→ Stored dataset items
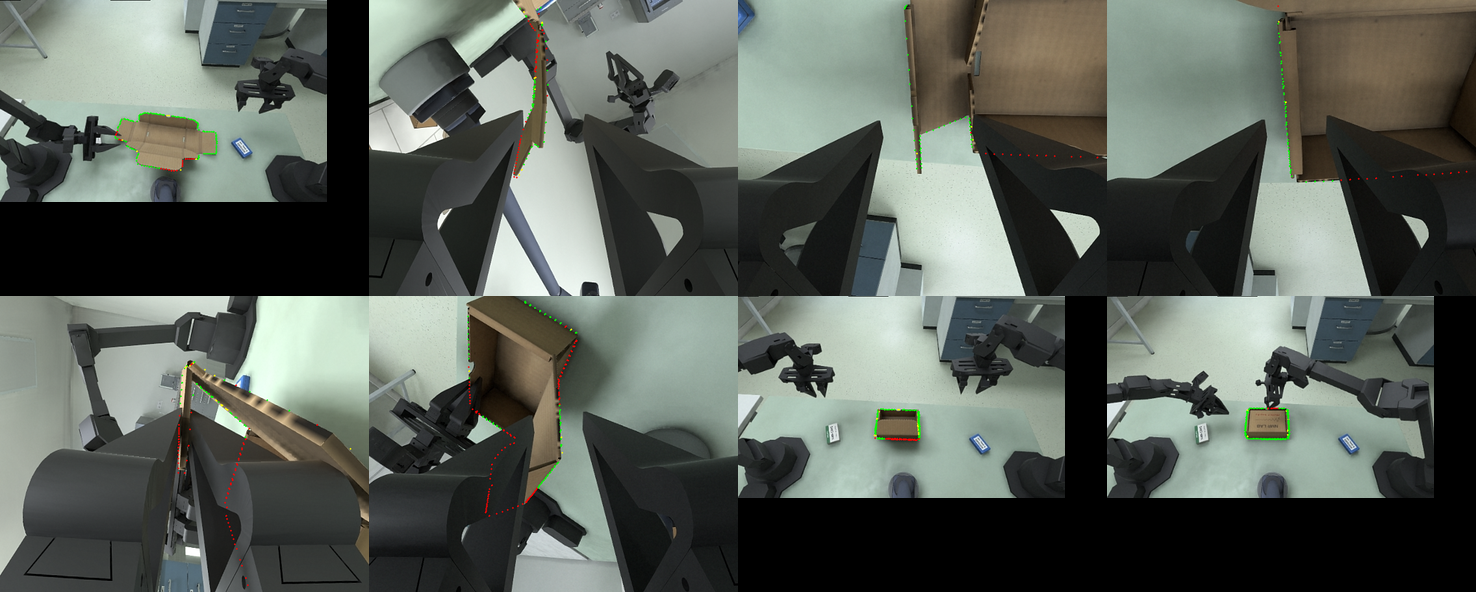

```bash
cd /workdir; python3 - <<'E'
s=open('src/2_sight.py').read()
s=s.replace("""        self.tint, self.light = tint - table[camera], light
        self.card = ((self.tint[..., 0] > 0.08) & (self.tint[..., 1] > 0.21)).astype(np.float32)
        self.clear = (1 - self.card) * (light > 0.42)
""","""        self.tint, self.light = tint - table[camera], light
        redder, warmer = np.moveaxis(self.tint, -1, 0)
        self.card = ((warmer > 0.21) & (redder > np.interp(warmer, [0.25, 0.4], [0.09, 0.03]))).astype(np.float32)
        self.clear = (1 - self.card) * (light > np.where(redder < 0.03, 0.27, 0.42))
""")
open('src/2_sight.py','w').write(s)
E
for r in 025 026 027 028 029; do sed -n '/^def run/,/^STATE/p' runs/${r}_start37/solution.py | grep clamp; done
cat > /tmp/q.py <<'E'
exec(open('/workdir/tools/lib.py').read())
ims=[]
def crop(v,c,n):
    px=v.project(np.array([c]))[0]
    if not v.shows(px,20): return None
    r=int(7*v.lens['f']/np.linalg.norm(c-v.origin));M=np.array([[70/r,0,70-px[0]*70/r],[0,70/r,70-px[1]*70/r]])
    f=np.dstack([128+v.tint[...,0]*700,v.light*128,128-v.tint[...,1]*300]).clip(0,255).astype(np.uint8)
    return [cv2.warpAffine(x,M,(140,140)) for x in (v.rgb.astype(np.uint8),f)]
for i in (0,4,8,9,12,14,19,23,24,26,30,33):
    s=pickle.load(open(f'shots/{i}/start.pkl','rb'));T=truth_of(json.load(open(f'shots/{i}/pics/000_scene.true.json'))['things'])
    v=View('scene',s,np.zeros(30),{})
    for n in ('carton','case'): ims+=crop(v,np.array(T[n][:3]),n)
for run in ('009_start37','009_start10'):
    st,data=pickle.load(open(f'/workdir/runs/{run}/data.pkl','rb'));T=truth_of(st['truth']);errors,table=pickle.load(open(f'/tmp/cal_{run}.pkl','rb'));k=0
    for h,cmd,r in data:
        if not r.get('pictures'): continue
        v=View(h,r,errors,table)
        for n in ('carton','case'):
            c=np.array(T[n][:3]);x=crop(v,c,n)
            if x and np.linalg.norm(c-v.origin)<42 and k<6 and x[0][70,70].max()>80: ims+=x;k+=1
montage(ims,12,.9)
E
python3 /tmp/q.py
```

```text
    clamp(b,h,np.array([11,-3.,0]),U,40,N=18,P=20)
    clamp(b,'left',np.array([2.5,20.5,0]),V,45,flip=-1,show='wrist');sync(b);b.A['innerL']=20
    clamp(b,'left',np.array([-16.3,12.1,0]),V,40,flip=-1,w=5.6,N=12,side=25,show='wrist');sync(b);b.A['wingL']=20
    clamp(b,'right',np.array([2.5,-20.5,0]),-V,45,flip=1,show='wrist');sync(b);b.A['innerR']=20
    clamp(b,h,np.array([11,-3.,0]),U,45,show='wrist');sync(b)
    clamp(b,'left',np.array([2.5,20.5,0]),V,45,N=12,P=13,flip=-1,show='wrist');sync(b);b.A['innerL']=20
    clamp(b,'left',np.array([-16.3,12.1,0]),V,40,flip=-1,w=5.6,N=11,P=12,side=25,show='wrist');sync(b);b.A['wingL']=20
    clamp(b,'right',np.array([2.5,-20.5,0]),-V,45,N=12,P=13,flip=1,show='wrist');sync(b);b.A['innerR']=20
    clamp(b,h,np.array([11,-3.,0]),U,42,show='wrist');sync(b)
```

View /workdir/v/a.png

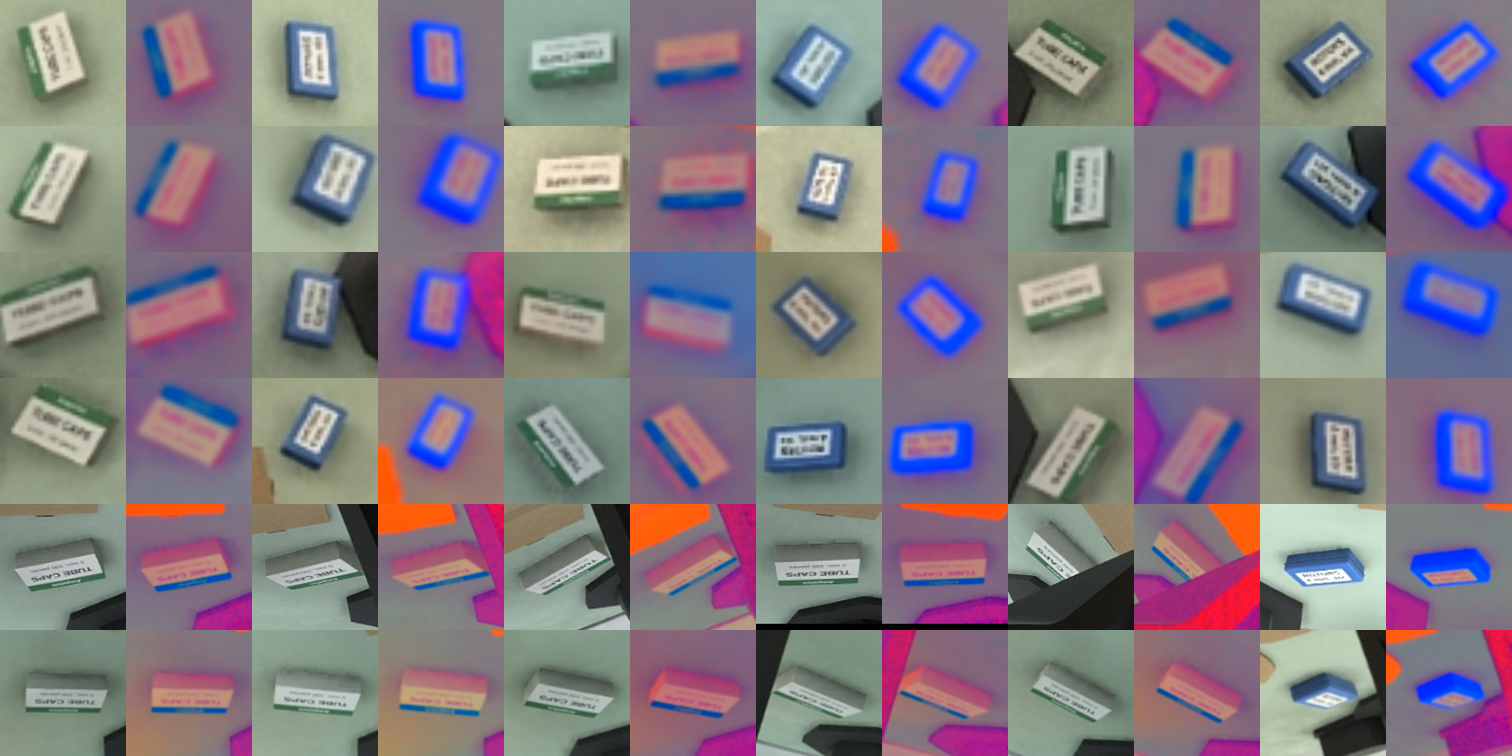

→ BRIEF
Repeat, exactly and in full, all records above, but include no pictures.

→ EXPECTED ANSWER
```bash
cd /workdir; python3 - <<'E'
s=open('src/2_sight.py').read()
s=s.replace("""        self.tint, self.light = tint - table[camera], light
        self.card = ((self.tint[..., 0] > 0.08) & (self.tint[..., 1] > 0.21)).astype(np.float32)
        self.clear = (1 - self.card) * (light > 0.42)
""","""        self.tint, self.light = tint - table[camera], light
        redder, warmer = np.moveaxis(self.tint, -1, 0)
        self.card = ((warmer > 0.21) & (redder > np.interp(warmer, [0.25, 0.4], [0.09, 0.03]))).astype(np.float32)
        self.clear = (1 - self.card) * (light > np.where(redder < 0.03, 0.27, 0.42))
""")
open('src/2_sight.py','w').write(s)
E
for r in 025 026 027 028 029; do sed -n '/^def run/,/^STATE/p' runs/${r}_start37/solution.py | grep clamp; done
cat > /tmp/q.py <<'E'
exec(open('/workdir/tools/lib.py').read())
ims=[]
def crop(v,c,n):
    px=v.project(np.array([c]))[0]
    if not v.shows(px,20): return None
    r=int(7*v.lens['f']/np.linalg.norm(c-v.origin));M=np.array([[70/r,0,70-px[0]*70/r],[0,70/r,70-px[1]*70/r]])
    f=np.dstack([128+v.tint[...,0]*700,v.light*128,128-v.tint[...,1]*300]).clip(0,255).astype(np.uint8)
    return [cv2.warpAffine(x,M,(140,140)) for x in (v.rgb.astype(np.uint8),f)]
for i in (0,4,8,9,12,14,19,23,24,26,30,33):
    s=pickle.load(open(f'shots/{i}/start.pkl','rb'));T=truth_of(json.load(open(f'shots/{i}/pics/000_scene.true.json'))['things'])
    v=View('scene',s,np.zeros(30),{})
    for n in ('carton','case'): ims+=crop(v,np.array(T[n][:3]),n)
for run in ('009_start37','009_start10'):
    st,data=pickle.load(open(f'/workdir/runs/{run}/data.pkl','rb'));T=truth_of(st['truth']);errors,table=pickle.load(open(f'/tmp/cal_{run}.pkl','rb'));k=0
    for h,cmd,r in data:
        if not r.get('pictures'): continue
        v=View(h,r,errors,table)
        for n in ('carton','case'):
            c=np.array(T[n][:3]);x=crop(v,c,n)
            if x and np.linalg.norm(c-v.origin)<42 and k<6 and x[0][70,70].max()>80: ims+=x;k+=1
montage(ims,12,.9)
E
python3 /tmp/q.py
```

```text
    clamp(b,h,np.array([11,-3.,0]),U,40,N=18,P=20)
    clamp(b,'left',np.array([2.5,20.5,0]),V,45,flip=-1,show='wrist');sync(b);b.A['innerL']=20
    clamp(b,'left',np.array([-16.3,12.1,0]),V,40,flip=-1,w=5.6,N=12,side=25,show='wrist');sync(b);b.A['wingL']=20
    clamp(b,'right',np.array([2.5,-20.5,0]),-V,45,flip=1,show='wrist');sync(b);b.A['innerR']=20
    clamp(b,h,np.array([11,-3.,0]),U,45,show='wrist');sync(b)
    clamp(b,'left',np.array([2.5,20.5,0]),V,45,N=12,P=13,flip=-1,show='wrist');sync(b);b.A['innerL']=20
    clamp(b,'left',np.array([-16.3,12.1,0]),V,40,flip=-1,w=5.6,N=11,P=12,side=25,show='wrist');sync(b);b.A['wingL']=20
    clamp(b,'right',np.array([2.5,-20.5,0]),-V,45,N=12,P=13,flip=1,show='wrist');sync(b);b.A['innerR']=20
    clamp(b,h,np.array([11,-3.,0]),U,42,show='wrist');sync(b)
```

View /workdir/v/a.png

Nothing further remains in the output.